The world number 12 said he suffered the injury on the way to a tie for 20th at the Arnold Palmer Invitational in early March.

"Last couple of weeks have been a struggle," he admitted Tuesday as he prepared to launch his title defense -- and host the traditional Champions Dinner on Tuesday night.

"Hopefully I can find my game and be a worthy defending champion.

"I had a lot of treatment last week, though, at Valero Texas Open. Monday and Tuesday, I was pain free, feeling really good. Then woke up Wednesday morning, and the neck was stiff again.

"But I've had, again, a lot of treatment the last couple of days. I just came from the practice range and really felt good. It's probably the best I felt in a long time.

"So I'm looking forward to Thursday, and hopefully I'll be 100% percent by then."
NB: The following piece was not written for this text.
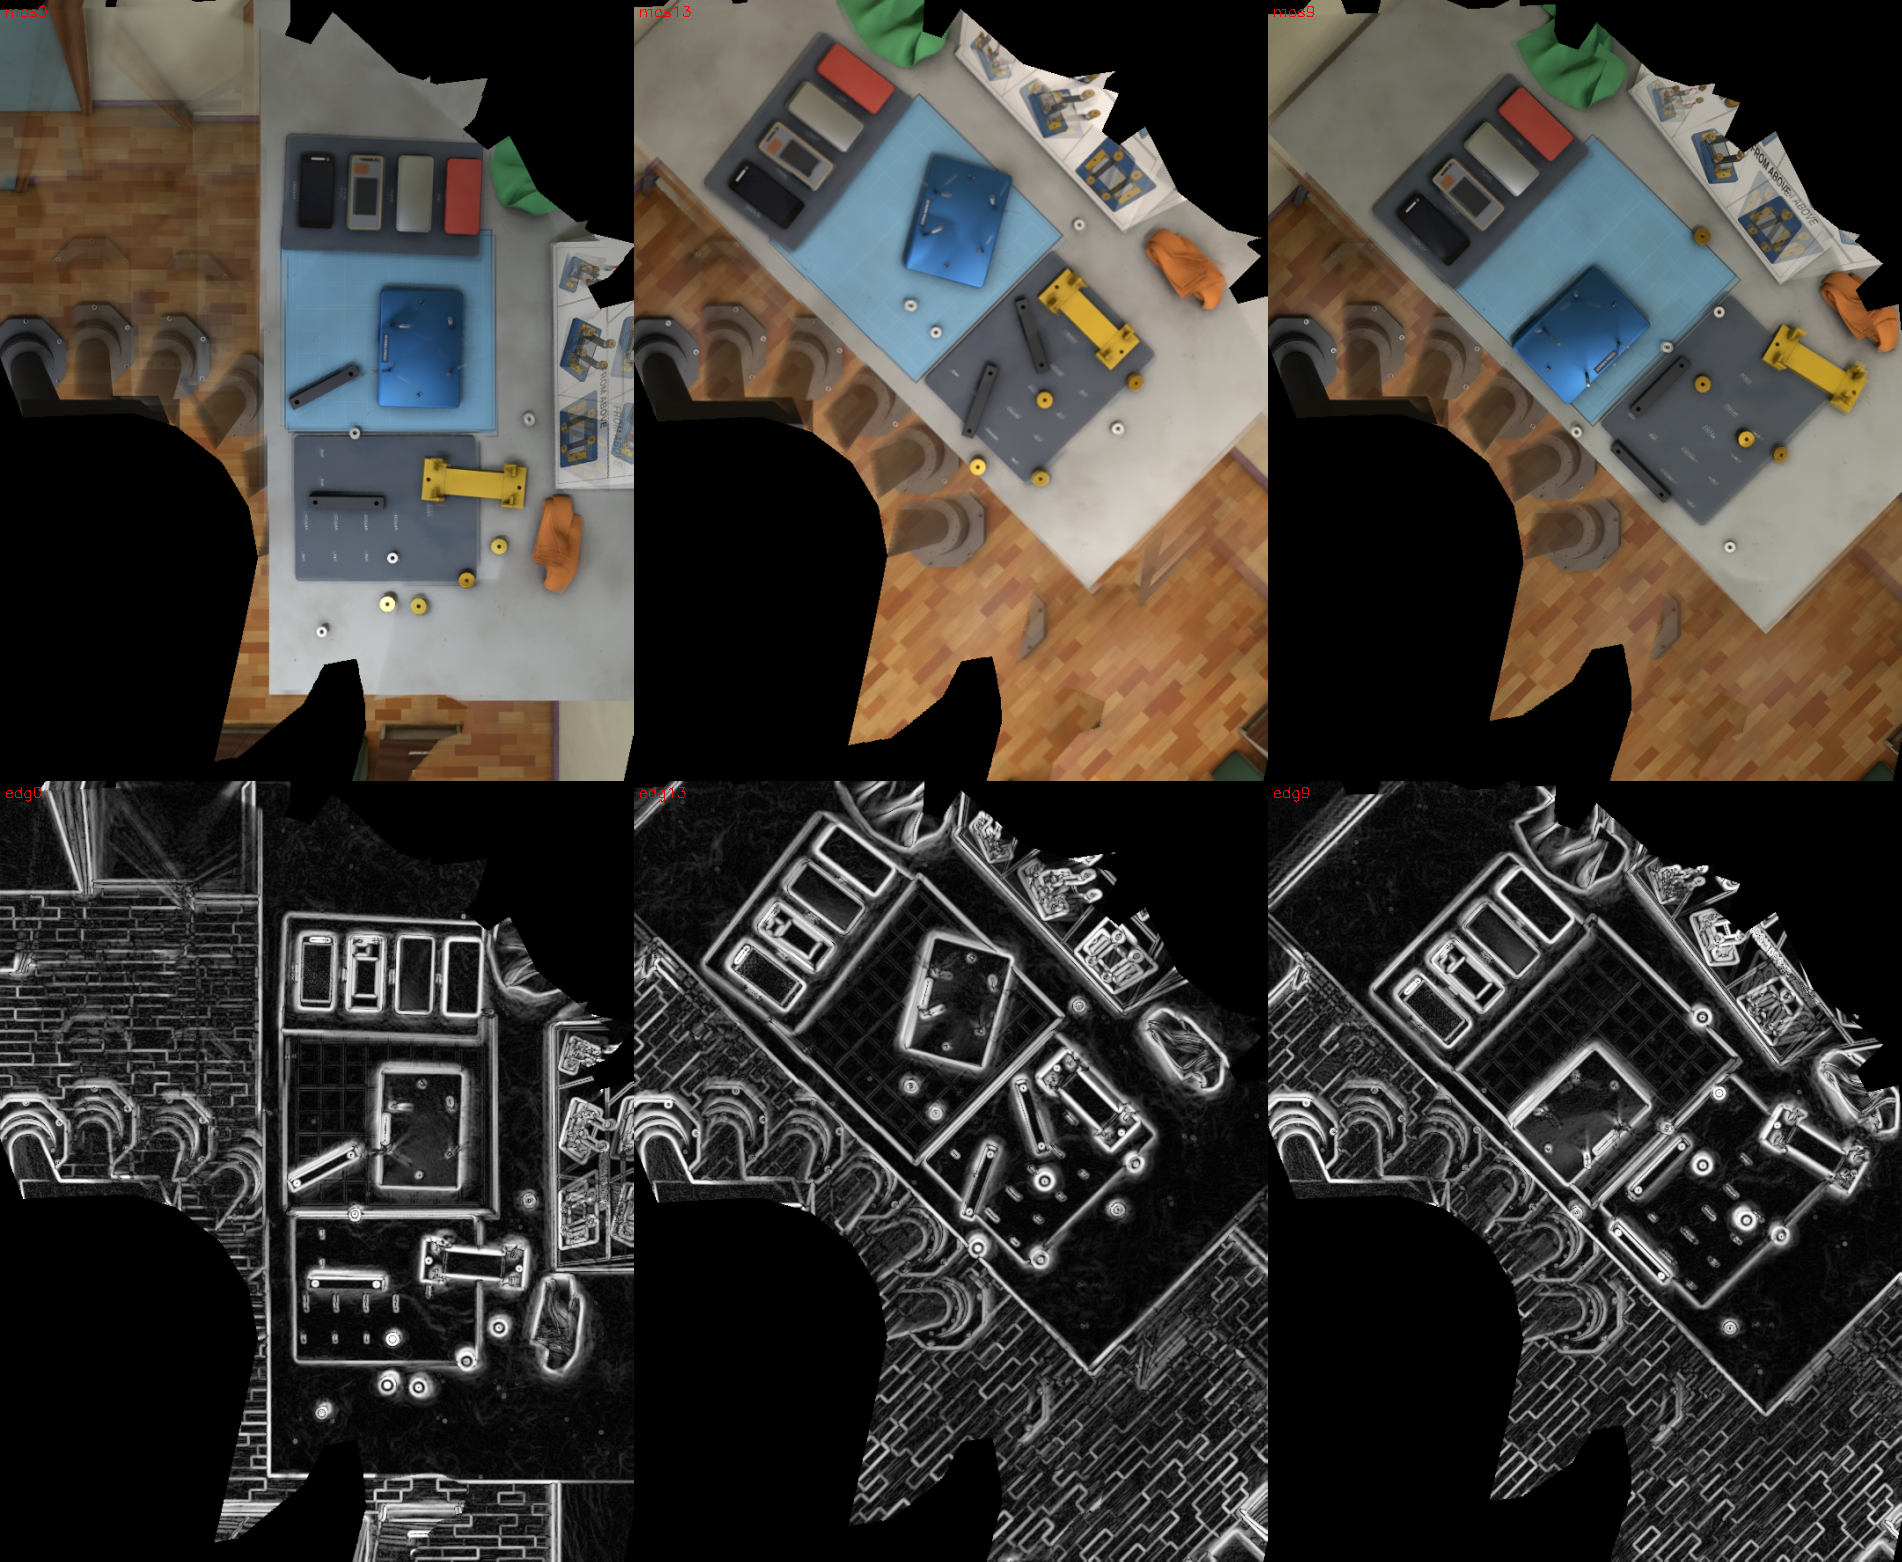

Matsuyama had enjoyed a successful start to the 2021-22 season, winning the Zozo Championship late last year before a dramatic playoff victory at the Sony Open in Hawaii in January.

While his first major title brought a host of perks, such as meeting the prime minister of Japan, Matsuyama said the biggest lingering thrill was simply being announced on the first tee of every tournament as the reigning Masters champion.

"That was a highlight that I was able to relive almost every week that I played," he said.

"Last week in Texas, it was a little sad because I knew that was going to be the last time that I was going to be announced as the defending Masters champion.

"It kind of made me feel, hey, I need to go out and win it again so I can continue that highlight."

But his injury has limited his preparation, and it's unclear just how likely it is he will contend to become just the fourth player to win back-to-back Masters titles after Jack Nicklaus in 1965-66, Nick Faldo in 1989-90 and Tiger Woods in 2001-02.

"As far as golf, besides the injury, I haven't really been able to hit a full shot, a 100% full shot, in a long time, so that's still a question," he said.

"But I feel like the treatment I've been receiving is helping."